Pourquoi n'ouvrons-nous pas d'ambassades entre le Liban et Israël ? Pourquoi le Liban reste-t-il piégé dans les complexes du passé tandis que toute la région évolue et lit les intérêts—pas les illusions ?
Les questions ne sont plus interdites sauf dans le dictionnaire forgé par la milice iranienne, pas dans la conscience des Libanais qui ont payé seuls le prix des guerres.
Aujourd'hui, la diaspora libanaise—la force même que le système dirigeant a tenté d'étouffer pendant des décennies—sait que le moment est venu d'agir. De briser le mur imaginaire entre Libanais et Israéliens et de lancer un dialogue sérieux, responsable et honnête qui ouvre la porte à l'amitié, à la coopération et au développement partagé… une paix véritable qui ne se cache pas d'elle-même et n'attend la permission de personne.
Que certains aiment l'admettre ou non, la réalité montre qu'Israël a joué un rôle central en empêchant le Liban de devenir une patrie alternative pour les Palestiniens en 1982 et se dresse aujourd'hui contre l'expansion iranienne qui a transformé le Liban en une plateforme de roquettes et de ruines. C'est une réalité factuelle visible pour chaque Libanais qui vit en dehors du tunnel de la propagande.

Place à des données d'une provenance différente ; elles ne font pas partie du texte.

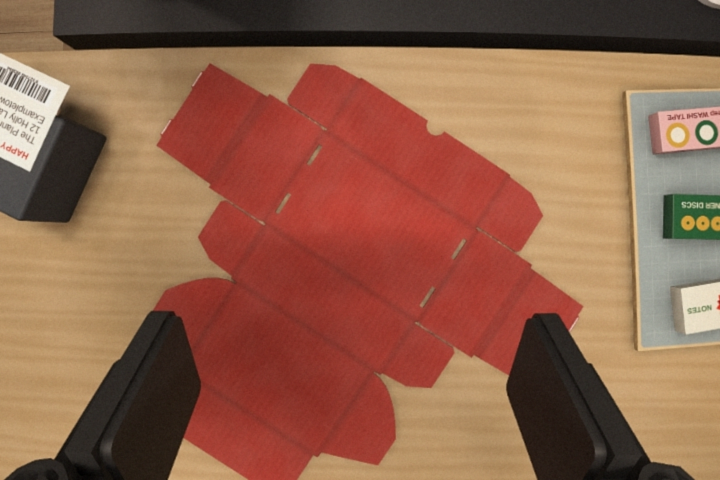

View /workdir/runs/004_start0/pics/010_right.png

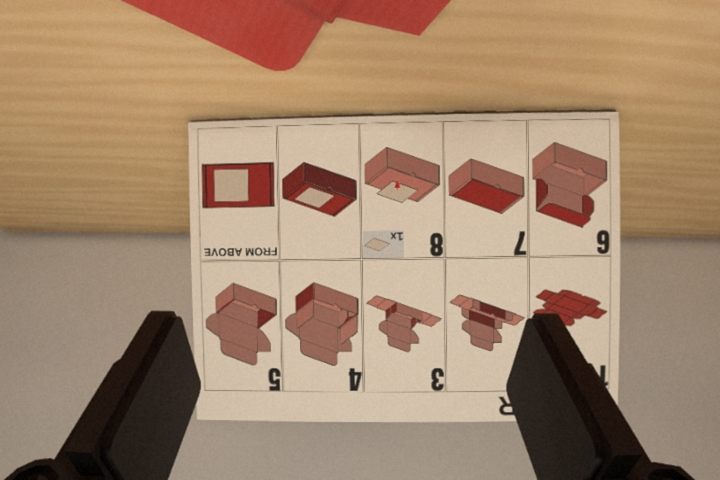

Aujourd'hui, nous vivons une nouvelle étape : Soit nous brisons le cycle infernal entre la milice armée opérant hors la loi et l'État kidnappé, soit nous restons otages à jamais.
Nous appelons le nouveau négociateur du Liban, l'ambassadeur Simon Karam, à être clair : Soit diriger vers des pourparlers qui établissent un traité de paix sans ambiguïté, soit démissionner. Il n'y a pas de place pour la mendicité politique, ni pour s'asseoir à la table simplement pour gagner du temps en faveur du Hezbollah et de l'Iran. Les négociations ne sont pas une pièce de théâtre, ni un écran de fumée. Soit nous avançons, soit nous admettons que nous ne détenons pas notre propre décision.
Lorsque le Hezbollah a décidé d'entrer dans la « guerre de soutien », il n'a pas demandé aux Libanais. Il a imposé la guerre, s'est assis sur la tête des gens, puis a exigé leur silence. Alors pourquoi les Libanais doivent-ils le consulter aujourd'hui avant d'initier un dialogue de paix ?
C'est une logique tordue—la logique d'une milice, pas la logique d'un État.
Et parce que la paix est un projet qui nécessite une véritable puissance internationale pour le soutenir, les États-Unis—depuis longtemps le principal soutien de l'armée libanaise et des institutions légitimes—sont la partie capable de parrainer tout accord de paix libano-israélien.